Friends rather than profess we know it all and can manage our lives fairly well without pleading for God to have mercy on us, thank you very much, we need to put ourselves in their shoes - if indeed they had shoes. They were poor, blind and could not see, they could not work or provide for themselves and Work and Income had yet to come into being. They were weaned off hope in the world, weaned off the family and other support and they were not asking for money. What did they want, Jesus asked?  ‘Lord that our eyes may be opened’, they replied.

And that’s just the prayer we should be praying. That the Lord would open our eyes that we might see how wretchedly poor, blind and naked we really are. That we might understand that in God’s plan for us we are weaned off the world and our own self sufficiency and in all truth are totally dependent on the ‘all sufficient’ grace of the Father and the Son.

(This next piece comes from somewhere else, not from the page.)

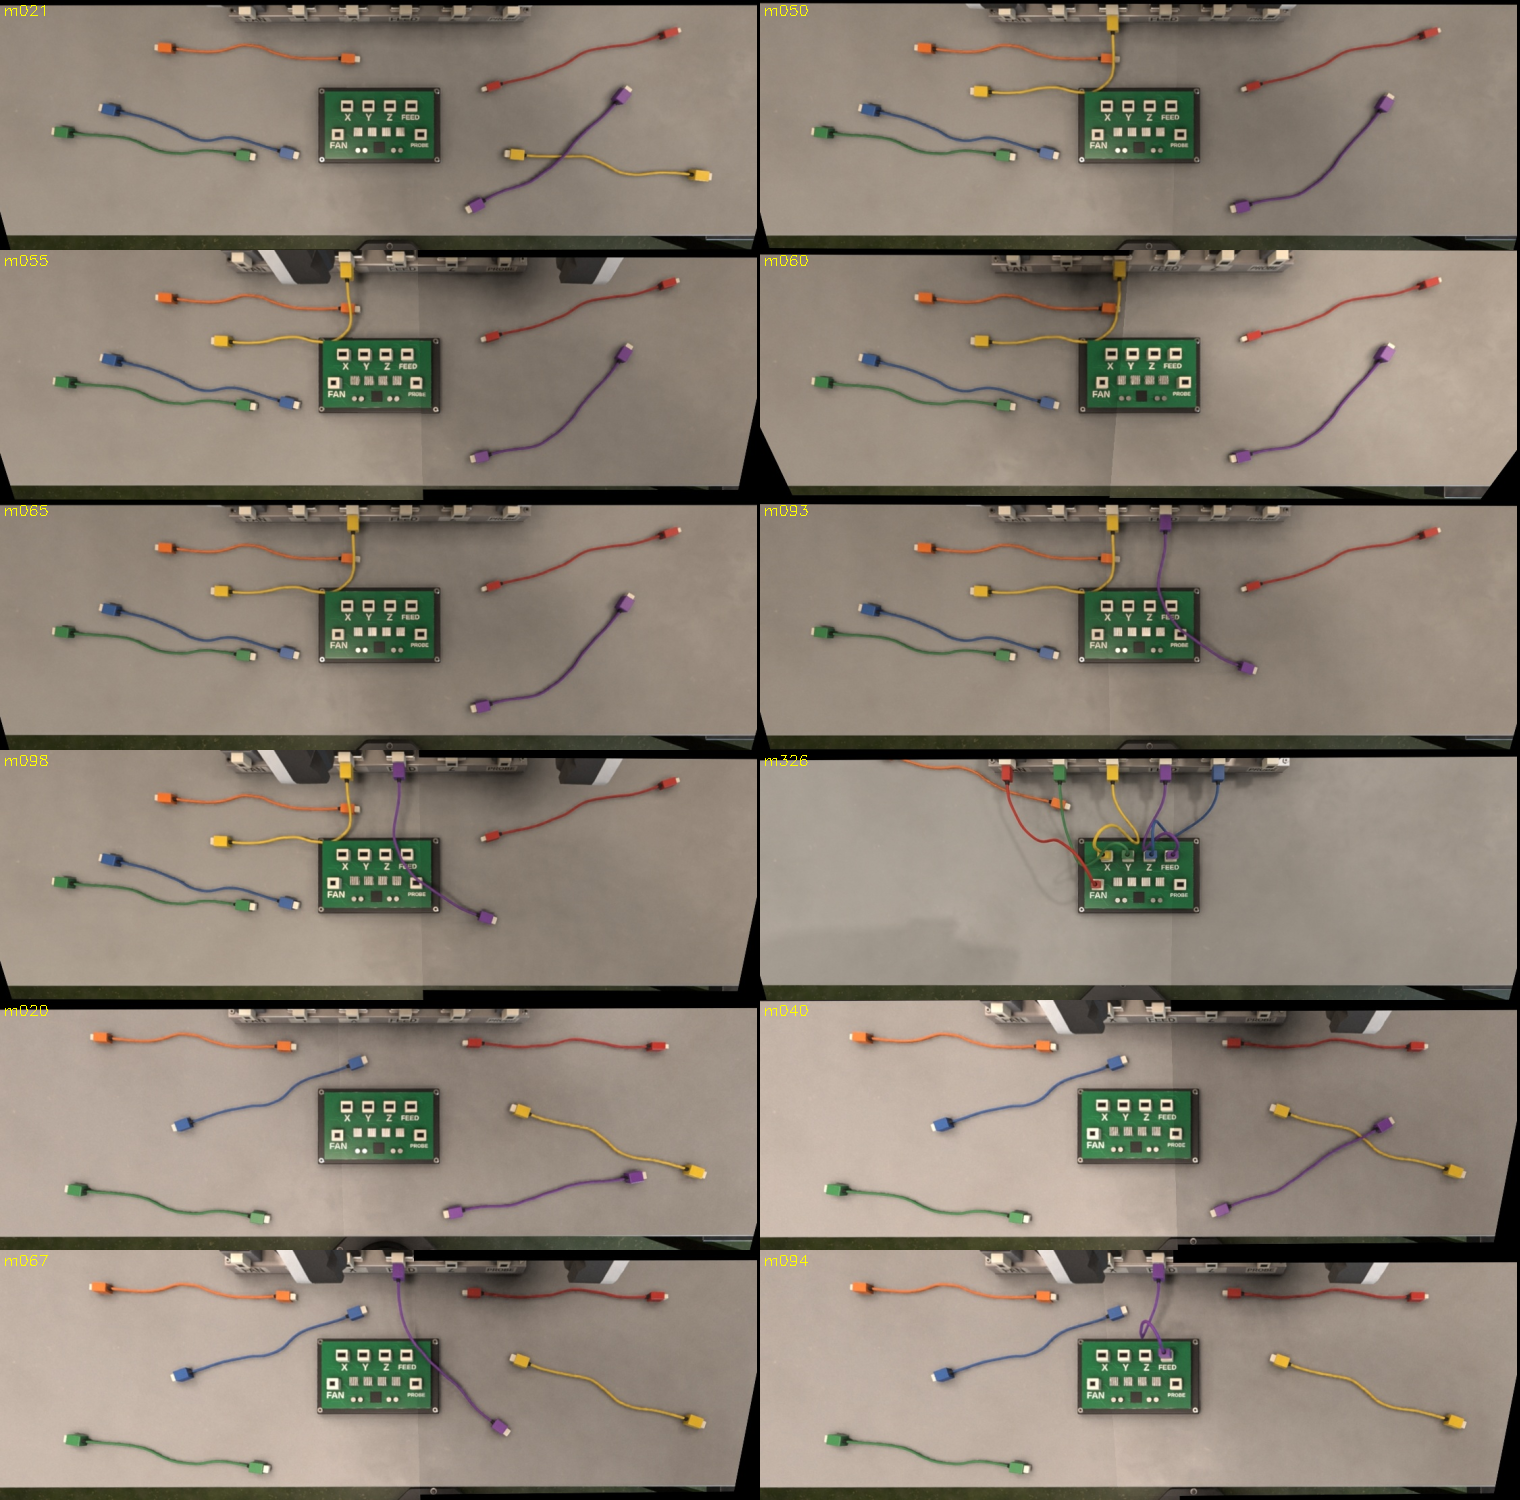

Sadly, there few of us that are willing to cry out publicly about our need for Him to have mercy on us. And there are very few today who ‘cry the more’ when others tell us to shut up (Matt. 20:31). Could it be that many are ‘un-weaned’ and that this is the reason many prayers go unanswered and so very few can see, or want to see, the wonders of the mystery and the Father’s grace. Isaiah 28:9 asks:

To whom shall He teach knowledge and to whom shall He make to understand doctrine? Them that are weaned from the milk and drawn from the breasts.

You see we need to be weaned from the man-made, man-ministered ‘milk’ of tradition. We must cut loose from secondhand truth from yesteryear if we are ever to know the present truth and follow Jesus as the two blind men did. It is for this cause that the Apostle Paul prayed in Eph. 1:18 that the ‘eyes’ of our ‘understanding’ would be ‘enlightened’, or opened, if you prefer. Why? So that we might know the hope of his calling, the riches of the glory of his inheritance in the saints and the exceeding greatness of his power towards us who believe.

And when it’s a case of real need, right where the rubber meets the road, we need to know we’ve been weaned off every other source of help and cry out to God the Father to show us his mercy. Asking Him to have compassion on us is the way to touch his heart. And help through grace will be forthcoming as the following verse promises:

Eph. 2:4: But God, who is rich in mercy,  for his great love wherewith He loved us, even when we were dead in trespasses in sin hath quickened us together with Christ (by grace ye are saved).